Introduction
Introduction Statistics Contact Development Disclaimer Help
# taz.de -- Künstlerin Magda Krawcewicz: Die Freude an der Vergänglichkeit
> Die Malerin und Bildhauerin Magda Krawcewicz widmet sich existenziellen
> Fragen. Demnächst sind ihre Arbeiten in Hamburg und Kiel zu sehen.
Bild: Hat viel zu sagen, wenn man sich auf ihre Kunst einlässt: Magda Krawcewi…
Hamburg taz | Magda Krawcewicz ist eine leise Künstlerin. Und leise
Positionen haben es schwerer. In der Welt da draußen, die ja oft eine laute
ist, heutzutage, aber halt auch auf dem Kunstmarkt. [1][Magda Krawcewicz]

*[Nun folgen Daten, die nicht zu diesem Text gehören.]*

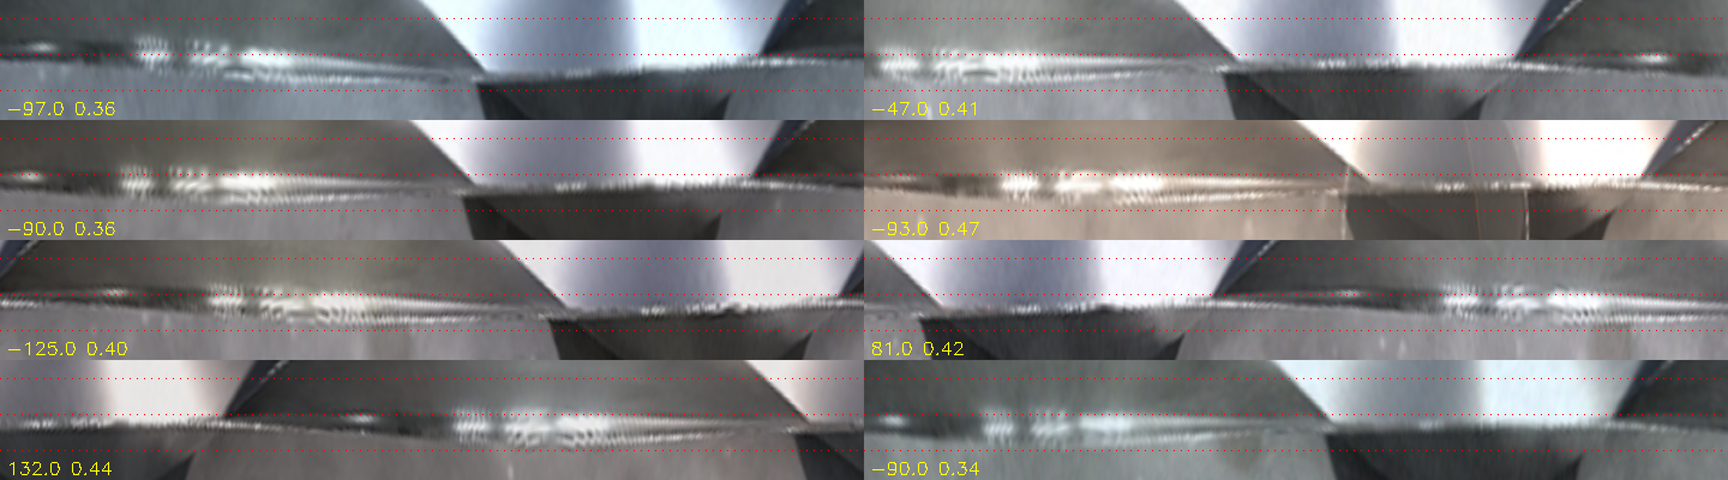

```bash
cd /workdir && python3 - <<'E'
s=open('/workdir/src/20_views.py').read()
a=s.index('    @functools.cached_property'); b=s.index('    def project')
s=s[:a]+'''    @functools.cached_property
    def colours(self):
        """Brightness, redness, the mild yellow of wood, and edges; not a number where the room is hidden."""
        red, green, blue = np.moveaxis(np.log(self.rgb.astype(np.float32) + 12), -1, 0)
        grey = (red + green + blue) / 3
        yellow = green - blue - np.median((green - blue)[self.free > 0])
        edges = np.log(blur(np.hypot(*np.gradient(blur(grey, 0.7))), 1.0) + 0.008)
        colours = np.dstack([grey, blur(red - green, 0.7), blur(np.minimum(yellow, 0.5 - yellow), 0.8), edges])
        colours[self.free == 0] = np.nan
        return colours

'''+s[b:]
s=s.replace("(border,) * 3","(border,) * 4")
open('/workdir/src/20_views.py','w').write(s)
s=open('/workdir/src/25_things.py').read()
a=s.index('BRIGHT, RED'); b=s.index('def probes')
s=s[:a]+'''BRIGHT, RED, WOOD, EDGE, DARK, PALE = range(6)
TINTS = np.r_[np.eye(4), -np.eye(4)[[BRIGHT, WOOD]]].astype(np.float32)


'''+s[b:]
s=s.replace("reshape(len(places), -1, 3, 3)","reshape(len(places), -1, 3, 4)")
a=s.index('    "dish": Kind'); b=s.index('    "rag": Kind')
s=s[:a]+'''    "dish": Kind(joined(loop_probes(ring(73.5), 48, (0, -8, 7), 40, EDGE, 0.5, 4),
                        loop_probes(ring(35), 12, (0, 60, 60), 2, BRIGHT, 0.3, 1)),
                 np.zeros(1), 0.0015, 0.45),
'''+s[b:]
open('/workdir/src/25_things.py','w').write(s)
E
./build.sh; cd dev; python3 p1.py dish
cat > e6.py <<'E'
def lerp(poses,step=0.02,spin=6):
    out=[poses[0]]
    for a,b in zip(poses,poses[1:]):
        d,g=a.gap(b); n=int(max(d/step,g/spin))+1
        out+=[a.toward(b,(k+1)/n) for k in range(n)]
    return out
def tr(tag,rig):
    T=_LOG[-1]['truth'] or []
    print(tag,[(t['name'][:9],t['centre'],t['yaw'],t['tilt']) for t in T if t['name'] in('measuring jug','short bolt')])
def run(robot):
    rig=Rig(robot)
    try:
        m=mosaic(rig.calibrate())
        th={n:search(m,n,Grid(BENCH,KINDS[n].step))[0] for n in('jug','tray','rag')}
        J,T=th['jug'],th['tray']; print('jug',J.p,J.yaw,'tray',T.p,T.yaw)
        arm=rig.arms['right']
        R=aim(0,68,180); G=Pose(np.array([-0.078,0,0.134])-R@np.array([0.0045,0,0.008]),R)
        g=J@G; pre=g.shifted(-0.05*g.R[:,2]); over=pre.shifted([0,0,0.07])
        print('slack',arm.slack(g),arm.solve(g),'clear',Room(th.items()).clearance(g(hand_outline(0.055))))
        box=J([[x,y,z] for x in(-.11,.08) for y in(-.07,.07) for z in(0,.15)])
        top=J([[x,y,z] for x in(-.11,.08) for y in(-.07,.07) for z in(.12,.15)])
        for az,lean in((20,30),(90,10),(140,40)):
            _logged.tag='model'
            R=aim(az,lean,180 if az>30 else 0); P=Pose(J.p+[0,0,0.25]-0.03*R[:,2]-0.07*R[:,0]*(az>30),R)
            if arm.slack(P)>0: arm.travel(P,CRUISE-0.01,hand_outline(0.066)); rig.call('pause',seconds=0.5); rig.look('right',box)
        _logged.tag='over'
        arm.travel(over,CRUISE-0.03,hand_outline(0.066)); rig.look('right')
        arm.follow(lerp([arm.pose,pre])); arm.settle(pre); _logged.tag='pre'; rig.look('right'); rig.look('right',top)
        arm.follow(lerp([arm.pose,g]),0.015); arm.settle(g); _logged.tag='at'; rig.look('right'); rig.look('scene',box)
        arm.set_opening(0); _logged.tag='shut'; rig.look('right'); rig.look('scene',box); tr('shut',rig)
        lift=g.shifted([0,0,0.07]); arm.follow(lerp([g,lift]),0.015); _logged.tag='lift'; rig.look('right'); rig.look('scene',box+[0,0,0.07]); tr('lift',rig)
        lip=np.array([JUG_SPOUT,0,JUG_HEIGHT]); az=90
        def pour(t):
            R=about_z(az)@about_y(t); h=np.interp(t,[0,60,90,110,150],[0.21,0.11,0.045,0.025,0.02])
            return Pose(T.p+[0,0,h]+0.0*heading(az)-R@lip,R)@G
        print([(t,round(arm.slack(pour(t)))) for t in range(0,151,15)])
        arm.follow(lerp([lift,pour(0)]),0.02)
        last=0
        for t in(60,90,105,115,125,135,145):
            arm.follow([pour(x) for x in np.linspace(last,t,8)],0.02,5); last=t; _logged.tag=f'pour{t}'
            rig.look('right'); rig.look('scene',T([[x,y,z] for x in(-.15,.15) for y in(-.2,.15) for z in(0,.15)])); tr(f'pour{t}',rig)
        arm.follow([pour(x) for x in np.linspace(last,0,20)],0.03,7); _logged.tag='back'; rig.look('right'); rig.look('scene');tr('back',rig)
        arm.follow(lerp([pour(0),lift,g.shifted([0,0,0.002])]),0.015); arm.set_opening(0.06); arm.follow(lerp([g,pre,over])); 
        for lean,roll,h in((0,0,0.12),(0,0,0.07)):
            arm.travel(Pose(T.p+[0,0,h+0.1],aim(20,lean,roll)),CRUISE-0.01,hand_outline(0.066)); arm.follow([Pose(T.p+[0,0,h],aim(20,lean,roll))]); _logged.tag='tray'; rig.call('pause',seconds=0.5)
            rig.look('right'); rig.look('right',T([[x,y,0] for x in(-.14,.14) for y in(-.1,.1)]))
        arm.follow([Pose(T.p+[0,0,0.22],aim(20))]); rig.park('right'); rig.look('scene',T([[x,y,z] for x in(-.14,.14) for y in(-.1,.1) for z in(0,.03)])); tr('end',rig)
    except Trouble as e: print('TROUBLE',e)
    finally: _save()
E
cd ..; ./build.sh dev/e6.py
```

ist keine, die sich aufdrängt; dabei hat sie uns viel zu sagen. Zumindest
jenen, die bereit sind, sich in der Kunst auch dem Gedanken an das
Vergängliche auszusetzen. Und den emotional schwierigen Momenten, dem
Alleinsein, der Melancholie, der eigenen Verletzlichkeit. Das will nicht
jeder.
Die 1978 in Polen geborene Hamburgerin ist nicht leicht einzuordnen. Sie
ist Malerin, Zeichnerin, aber auch Bildhauerin, wandert virtuos zwischen
den Disziplinen, erschafft Porzellan-Skulpturen und Werke auf Papier,
arbeitet mit Tinte und Aquarell, und alles greift irgendwie ineinander und
geht ineinander über.
Dabei ging es in ihrer Ausbildung an der Hamburger Hochschule für
Angewandte Wissenschaften noch viel um Fotografie. Danach verdiente sie
jahrelang als Produktfotografin ihr Geld und verbrachte vor allem die
Abende und Wochenenden im Atelier. Heute kann sie von ihrer Kunst leben.
„Viele Künstler wollen schon ganz jung einen Namen haben, eine Marke sein,
etwas zu sagen haben“, sagt Krawcewicz – „aber war ich da schon so
gereift?“
Sie will auch gar nicht leicht einzuordnen sein. „Ich möchte mich nicht
wiederholen“, sagt sie über sich. Und auch nicht nur einfach nur einen klar
umrissenen Markenkern pflegen, der von allen Kunstkonsument:innen
leicht wiederzuerkennen ist und der sich womöglich einmal als erfolgreich
entpuppt hat.
## Kunst als Zufluchtsort
Im Grunde erscheint ihre Kunst oft eher wie das Nebenprodukt einer
Erfahrung, die sie selbst gerade macht. „Ich will mich selbst am Prozess
des Machens erfreuen“, sagt die Künstlerin dann. Zugleich ist ihre Kunst
auch ein Zufluchtsort, für sie selbst. Und Kunst geht eben immer, gerade
wenn man in ihr so vielfältig arbeitet wie sie, und seien es auch nur
kleine Zeichnungen, während man sich nebenbei um seinen kranken Vater
kümmert. Eine existenzielle Erfahrung in einem existenziellen Werk.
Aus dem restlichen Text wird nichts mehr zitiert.